Eine durchweg gleichmäßige Gestalt und annähernd konstante Zahl der Myoneme zeigt das Genus
Acanthonia. Auf ihre auffällige Größe und im kontrahierten Zustande breit rechteckige, bandförmige Gestalt
macht Popofsky (1905a S. 345) bei seiner Acanthonia abscisa aufmerksam. Ich fand sie bei sämtlichen
Vertretern von Acanthonia von ähnlicher Gestalt und verhältnismäßig beträchtlicher Größe, dabei stets in
nur geringer Zahl.
Eine eigentümliche Modifikation der kontraktilen Elemente beschreibt R. Hertwig als kontraktile
Membran, durch die er ständig an Acanthochiasma rubescens Krohn die Myoneme ersetzt fand (S. 18,
Tafel II Fig. 7 a und b). Auch Brandt beschreibt dieselbe von Acanthochiasma krohni H. als „Dütchen
aus kontraktiler Substanz“ in seinen unveröffentlichten Notizen. An Acanthochiasma krohni H.
konnte auch ich diese Dütchen häufig konstatieren, daneben jedoch fanden sich viele Individuen scheinbar
derselben Spezies mit freien Myonemen. (Vielleicht handelt es sich hier um verschiedene Spezies, die im
übrigen völlig gleich gebaut nur diesen einzigen äußerlich leicht erkennbaren Unterschied in der Ausbildung
der kontraktilen Elemente zeigen.) Dieselben kontraktilen Düten fand ich außer an Acanthochiasma krohni
H. nur noch an zwei zusammengehörigen Acantharien-Arten, nämlich Phatnaspis muelleri H. und Phatnaspis
lacunaria H. (Taf. I Fig. 14, 15, 18) und an deren apophysenlosen Jugendstadien. Die Düten befinden
sich an der distalen Stachelspitze und sind völlig von der Gallerte der Stachelscheide umgeben. Ihre stets
vorhandenen, mehr oder minder deutlichen Längsfalten können am proximalen, vom Stachel abgewandten
Rande in kleine freie Fortsätze auslaufen, so daß die Düten aus einzelnen, verwachsenen Myonemen ent
standen zu sein scheinen.
Die von J. Müller, R. Hertwig und K. Brandt begründeten Kenntnisse über die Fort
pflanzung der Acanthometren haben in neuerer Zeit eine Erweiterung erfahren durch eine in italienischer
Sprache abgefaßte Abhandlung aus dem zoologischen Institut der Universität München von A. Porta. Am
Schlüsse dieser Arbeit gelangt Porta zu folgendem Ergebnis:
„Aus den Sporen bilden sich Acanthometriden mit einem Kern, die ihr Skelett bilden und bis zu
beträchtlicher Größe wachsen. Diese bilden sich allmählich in vielkernige Tiere um.“ Wie dies geschieht,
hat Porta noch nicht vollkommen erklären können, doch hat er sich darüber folgende Meinung gebildet,
die mit der von Hertwig nicht übereinstimmt: „Der einzige Kern der Jugendformen teilt sich in einige
nach Form und Größe verschiedene Kerne. Diese Kerne sind von einer Protoplasmamasse umgeben und
bilden damit unregelmäßige Körper, in deren Innerem sich der Kern in eine große Zahl von anderen Kernen
teilt. Diese Körper, die auch verschiedene Form und Größe zeigen, teilen sich durch Spaltung in kleinere
Körper mit einer geringeren Anzahl von Kernen; diese Körper teilen sich auch ihrerseits noch, indem sich
die Zahl der inneren Kerne allmählich bis auf einen vermindert.

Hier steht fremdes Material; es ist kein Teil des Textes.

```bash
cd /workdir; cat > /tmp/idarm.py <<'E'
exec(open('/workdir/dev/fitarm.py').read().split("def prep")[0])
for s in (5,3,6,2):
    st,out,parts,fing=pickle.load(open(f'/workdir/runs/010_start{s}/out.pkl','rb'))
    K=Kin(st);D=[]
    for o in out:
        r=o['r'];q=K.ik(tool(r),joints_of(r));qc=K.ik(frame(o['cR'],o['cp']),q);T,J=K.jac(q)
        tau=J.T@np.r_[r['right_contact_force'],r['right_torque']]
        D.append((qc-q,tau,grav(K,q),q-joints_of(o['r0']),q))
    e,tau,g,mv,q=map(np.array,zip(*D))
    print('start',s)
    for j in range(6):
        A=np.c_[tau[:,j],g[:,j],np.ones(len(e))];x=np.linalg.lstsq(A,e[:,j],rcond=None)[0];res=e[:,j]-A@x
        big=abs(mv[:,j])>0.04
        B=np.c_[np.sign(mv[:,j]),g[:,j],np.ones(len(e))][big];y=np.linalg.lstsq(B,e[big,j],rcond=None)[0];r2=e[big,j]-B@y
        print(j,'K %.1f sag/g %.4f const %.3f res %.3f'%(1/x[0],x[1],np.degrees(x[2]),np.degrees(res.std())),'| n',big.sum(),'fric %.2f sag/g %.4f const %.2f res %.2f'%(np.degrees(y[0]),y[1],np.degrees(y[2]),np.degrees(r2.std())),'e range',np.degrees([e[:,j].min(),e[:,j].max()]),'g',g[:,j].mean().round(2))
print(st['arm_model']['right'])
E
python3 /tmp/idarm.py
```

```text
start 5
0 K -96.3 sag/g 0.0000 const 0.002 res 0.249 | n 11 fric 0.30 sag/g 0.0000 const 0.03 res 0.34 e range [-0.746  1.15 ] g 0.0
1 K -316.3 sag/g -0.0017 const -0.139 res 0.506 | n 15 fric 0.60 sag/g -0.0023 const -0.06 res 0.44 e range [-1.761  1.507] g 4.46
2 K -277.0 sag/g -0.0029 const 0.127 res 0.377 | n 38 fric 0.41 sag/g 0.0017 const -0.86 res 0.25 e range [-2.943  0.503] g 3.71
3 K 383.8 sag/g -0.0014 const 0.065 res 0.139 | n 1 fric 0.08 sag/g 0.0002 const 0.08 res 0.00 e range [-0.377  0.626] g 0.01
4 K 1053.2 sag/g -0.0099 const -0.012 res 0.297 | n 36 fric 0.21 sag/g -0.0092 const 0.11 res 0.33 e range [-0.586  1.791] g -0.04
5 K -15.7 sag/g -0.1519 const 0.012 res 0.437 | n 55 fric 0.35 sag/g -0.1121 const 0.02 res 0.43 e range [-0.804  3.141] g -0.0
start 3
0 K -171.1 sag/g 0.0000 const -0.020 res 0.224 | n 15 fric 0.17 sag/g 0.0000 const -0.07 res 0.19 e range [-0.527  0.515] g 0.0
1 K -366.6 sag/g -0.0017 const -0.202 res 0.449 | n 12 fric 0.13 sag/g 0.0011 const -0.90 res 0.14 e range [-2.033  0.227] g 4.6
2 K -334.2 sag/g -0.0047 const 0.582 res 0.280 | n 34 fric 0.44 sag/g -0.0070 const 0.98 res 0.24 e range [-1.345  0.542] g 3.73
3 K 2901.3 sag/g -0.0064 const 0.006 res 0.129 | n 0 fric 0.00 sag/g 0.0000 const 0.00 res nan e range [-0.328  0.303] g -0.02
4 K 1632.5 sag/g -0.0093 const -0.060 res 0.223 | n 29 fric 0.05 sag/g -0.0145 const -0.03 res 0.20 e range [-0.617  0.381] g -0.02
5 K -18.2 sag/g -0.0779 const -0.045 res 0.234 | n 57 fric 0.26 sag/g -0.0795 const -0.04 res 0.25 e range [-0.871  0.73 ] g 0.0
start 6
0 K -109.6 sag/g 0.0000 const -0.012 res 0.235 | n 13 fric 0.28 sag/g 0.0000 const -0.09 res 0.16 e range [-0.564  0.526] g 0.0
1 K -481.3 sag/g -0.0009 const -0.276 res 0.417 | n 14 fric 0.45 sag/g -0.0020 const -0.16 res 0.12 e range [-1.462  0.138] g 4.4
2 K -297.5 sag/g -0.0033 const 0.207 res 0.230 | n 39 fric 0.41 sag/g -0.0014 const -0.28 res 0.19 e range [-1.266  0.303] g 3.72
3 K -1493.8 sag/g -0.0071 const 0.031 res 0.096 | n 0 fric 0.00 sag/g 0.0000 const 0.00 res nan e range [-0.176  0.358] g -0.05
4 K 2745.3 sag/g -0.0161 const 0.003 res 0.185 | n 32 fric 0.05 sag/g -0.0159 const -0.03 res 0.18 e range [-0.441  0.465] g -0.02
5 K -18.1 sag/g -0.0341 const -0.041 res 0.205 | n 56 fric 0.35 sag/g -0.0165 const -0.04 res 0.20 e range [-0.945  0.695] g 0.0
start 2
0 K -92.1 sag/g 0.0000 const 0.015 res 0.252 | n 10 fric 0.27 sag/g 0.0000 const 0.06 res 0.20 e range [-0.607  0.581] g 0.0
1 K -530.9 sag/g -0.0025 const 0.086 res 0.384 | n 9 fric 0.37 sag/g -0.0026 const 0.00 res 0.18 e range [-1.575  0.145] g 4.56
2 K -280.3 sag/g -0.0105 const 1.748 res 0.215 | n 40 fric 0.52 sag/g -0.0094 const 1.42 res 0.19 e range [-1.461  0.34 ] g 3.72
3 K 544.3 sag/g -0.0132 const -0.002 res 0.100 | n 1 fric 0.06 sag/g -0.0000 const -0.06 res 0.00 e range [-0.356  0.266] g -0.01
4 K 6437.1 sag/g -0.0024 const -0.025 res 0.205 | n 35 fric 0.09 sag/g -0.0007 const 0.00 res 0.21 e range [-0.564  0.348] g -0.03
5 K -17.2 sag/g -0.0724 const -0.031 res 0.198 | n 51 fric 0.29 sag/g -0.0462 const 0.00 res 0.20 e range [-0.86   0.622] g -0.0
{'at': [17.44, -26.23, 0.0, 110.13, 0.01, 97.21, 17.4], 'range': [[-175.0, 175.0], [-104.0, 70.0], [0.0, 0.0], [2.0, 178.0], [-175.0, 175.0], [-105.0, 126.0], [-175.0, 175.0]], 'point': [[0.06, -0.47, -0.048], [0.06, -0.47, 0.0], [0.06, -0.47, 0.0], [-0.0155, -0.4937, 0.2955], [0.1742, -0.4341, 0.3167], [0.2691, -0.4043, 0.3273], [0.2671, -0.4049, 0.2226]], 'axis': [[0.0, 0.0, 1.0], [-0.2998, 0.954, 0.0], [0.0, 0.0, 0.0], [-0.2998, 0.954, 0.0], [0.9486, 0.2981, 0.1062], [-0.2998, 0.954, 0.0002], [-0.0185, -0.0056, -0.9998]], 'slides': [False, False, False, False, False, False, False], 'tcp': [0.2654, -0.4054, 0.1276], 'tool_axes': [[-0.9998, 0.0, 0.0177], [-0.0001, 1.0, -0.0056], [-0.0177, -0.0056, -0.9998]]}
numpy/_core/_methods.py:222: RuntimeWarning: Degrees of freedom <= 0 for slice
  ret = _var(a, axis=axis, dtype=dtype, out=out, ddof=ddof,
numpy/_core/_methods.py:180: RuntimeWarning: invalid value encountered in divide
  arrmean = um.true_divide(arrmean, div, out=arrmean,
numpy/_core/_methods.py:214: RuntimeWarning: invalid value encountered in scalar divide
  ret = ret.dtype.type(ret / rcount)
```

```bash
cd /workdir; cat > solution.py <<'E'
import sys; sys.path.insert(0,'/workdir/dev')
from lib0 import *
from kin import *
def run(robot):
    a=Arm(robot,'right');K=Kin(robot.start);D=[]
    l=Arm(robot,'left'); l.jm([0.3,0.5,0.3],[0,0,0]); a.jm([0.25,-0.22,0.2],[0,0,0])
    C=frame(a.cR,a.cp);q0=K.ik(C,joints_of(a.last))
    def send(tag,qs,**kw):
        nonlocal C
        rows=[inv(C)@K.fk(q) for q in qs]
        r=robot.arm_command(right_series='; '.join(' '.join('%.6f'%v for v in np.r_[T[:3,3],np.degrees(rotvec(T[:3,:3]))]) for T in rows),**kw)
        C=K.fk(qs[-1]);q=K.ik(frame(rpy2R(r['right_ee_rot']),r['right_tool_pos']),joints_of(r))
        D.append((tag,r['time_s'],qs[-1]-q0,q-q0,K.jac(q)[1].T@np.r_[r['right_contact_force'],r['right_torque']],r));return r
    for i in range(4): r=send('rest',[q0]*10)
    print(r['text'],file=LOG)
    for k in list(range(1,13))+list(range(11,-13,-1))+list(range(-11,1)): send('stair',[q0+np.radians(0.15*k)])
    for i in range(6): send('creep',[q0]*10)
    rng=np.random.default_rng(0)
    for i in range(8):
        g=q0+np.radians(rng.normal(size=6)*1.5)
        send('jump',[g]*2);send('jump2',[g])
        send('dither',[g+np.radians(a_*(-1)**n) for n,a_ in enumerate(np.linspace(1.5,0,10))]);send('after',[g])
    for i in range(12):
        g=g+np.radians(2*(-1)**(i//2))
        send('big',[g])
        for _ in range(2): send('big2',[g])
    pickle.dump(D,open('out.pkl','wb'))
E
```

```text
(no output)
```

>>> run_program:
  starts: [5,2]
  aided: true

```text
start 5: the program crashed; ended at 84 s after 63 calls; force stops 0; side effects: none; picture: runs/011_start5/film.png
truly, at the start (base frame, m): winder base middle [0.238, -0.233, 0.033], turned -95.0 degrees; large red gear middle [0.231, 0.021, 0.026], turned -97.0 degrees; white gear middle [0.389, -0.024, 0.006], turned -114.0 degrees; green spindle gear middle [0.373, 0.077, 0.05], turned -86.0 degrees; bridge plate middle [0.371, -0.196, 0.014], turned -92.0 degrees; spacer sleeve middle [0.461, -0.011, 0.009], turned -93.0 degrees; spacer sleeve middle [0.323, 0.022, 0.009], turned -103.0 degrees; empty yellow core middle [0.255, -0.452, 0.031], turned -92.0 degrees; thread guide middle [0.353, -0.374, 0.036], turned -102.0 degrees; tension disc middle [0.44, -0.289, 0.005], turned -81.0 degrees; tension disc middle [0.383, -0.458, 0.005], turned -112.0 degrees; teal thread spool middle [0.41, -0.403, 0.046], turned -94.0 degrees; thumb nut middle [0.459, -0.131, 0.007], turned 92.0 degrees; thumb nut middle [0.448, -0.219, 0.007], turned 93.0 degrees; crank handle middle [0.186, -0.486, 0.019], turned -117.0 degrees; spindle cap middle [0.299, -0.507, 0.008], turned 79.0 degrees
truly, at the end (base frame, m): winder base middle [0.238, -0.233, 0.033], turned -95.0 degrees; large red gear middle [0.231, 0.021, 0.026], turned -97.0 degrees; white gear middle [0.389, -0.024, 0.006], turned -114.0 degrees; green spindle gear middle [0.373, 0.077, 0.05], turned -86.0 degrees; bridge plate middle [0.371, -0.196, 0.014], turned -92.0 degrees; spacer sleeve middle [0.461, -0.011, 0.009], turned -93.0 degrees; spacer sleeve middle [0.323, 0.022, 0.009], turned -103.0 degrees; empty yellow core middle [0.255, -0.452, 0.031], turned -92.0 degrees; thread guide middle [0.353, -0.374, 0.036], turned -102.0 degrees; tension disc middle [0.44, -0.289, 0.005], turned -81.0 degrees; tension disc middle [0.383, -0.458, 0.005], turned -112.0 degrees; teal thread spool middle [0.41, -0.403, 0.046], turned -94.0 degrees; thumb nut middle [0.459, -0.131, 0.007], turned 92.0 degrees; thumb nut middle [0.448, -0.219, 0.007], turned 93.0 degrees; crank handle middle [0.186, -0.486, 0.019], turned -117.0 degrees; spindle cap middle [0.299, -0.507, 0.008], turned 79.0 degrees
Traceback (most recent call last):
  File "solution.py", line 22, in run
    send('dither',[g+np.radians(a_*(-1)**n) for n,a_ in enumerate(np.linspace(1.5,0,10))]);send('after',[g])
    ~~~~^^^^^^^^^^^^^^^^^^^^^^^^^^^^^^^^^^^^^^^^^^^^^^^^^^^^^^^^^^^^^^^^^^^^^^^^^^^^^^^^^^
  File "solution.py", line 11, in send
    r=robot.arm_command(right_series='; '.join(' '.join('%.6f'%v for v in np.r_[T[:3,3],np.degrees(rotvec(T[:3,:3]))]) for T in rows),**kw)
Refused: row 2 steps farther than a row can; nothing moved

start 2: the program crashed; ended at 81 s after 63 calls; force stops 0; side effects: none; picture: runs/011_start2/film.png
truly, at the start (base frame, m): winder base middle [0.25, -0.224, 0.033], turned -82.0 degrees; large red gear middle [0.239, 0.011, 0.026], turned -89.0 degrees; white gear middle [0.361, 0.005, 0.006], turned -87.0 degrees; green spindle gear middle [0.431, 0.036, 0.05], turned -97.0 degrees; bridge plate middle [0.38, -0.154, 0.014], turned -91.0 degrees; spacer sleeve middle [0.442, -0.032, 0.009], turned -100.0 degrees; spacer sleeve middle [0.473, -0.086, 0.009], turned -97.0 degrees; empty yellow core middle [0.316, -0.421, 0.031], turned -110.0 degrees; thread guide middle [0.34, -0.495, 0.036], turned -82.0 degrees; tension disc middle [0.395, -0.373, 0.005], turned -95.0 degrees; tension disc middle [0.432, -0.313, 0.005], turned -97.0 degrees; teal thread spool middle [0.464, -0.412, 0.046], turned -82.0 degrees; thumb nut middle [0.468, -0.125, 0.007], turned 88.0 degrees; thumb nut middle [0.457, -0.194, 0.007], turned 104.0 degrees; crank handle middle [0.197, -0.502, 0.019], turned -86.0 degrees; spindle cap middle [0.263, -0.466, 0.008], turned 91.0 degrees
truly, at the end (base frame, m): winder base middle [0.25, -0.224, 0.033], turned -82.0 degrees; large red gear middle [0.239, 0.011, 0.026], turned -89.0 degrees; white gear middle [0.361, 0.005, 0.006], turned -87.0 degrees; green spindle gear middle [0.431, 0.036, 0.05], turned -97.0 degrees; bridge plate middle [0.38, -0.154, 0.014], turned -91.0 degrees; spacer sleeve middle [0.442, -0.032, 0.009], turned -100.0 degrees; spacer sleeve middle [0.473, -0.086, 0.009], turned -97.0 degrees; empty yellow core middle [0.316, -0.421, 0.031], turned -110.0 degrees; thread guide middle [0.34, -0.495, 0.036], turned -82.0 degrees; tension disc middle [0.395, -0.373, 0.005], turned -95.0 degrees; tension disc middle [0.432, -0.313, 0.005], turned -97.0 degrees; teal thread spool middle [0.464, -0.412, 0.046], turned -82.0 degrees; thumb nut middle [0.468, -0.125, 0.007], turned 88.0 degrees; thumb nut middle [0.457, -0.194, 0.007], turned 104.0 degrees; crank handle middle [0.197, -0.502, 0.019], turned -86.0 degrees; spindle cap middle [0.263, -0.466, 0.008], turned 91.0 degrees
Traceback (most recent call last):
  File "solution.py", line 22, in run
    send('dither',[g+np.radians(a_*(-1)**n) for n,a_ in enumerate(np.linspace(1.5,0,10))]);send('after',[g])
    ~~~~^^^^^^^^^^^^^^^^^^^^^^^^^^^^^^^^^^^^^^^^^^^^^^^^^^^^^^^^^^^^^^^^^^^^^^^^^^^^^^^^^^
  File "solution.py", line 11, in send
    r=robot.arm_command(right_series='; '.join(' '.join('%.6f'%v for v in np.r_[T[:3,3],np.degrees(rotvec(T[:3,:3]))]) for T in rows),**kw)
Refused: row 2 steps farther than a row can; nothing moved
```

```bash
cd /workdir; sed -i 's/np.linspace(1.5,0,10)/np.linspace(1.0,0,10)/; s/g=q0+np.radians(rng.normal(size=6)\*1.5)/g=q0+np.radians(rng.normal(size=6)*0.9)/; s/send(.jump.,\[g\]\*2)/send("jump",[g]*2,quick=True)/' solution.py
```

Diese Körperchen, gebildet aus einer
Protoplasmamasse, in deren Innerem sich ein Kern befindet, sind die Sporen; wenn sie reif sind, treten sie
aus. Ihre Fortentwickelung ist unbekannt.“
Ein Urteil über diesen wohleinleuchtenden Gang des Kernzerfalles vermag ich nicht auf Grund
eigener Beobachtungen abzugeben. Popofsky (1904b S. 7) beobachtete unter vielen Tausenden von ihm
untersuchten Acanthometriden, selbst unter jungen Exemplaren, nie eine einkernige. Als Mindestzahl konnte
ich in jungen Acantharien zwei Kerne feststellen und zwar besonders häufig in Amphilonchiden. Dagegen
gelangten einkernige Formen nicht zur Beobachtung. Porta fand von fünf Spezies Jugendformen mit
einem Kern, in denen das Skelett bereits vollkommen so gestaltet war, um daran die Art erkennen zu
können und zwar „nicht sehr selten“.
Während der Sporenbildung scheinen viele Acanthometren ihre Kapselmembran zu einer starren
Schale zu verhärten und dann abzusterben, während die Sporen im Schutze dieser Schale eine selb
ständige Individualität erhalten. Zu dieser Annahme führt mich die Auffindung einer Anzahl von
dickschaligen Kapseln (Taf. IV Fig. 6), die in Fängen aus größerer Tiefe (150—200 m) auftraten. In
ihrem meist elliptischen Umriß stimmen sie mit einer länglichen Zentralkapsel überein. Außerhalb der
Kapsel sind die Stacheln alle oder teilweise abgebrochen oder aufgelöst, während das dicht mit Sporen (?)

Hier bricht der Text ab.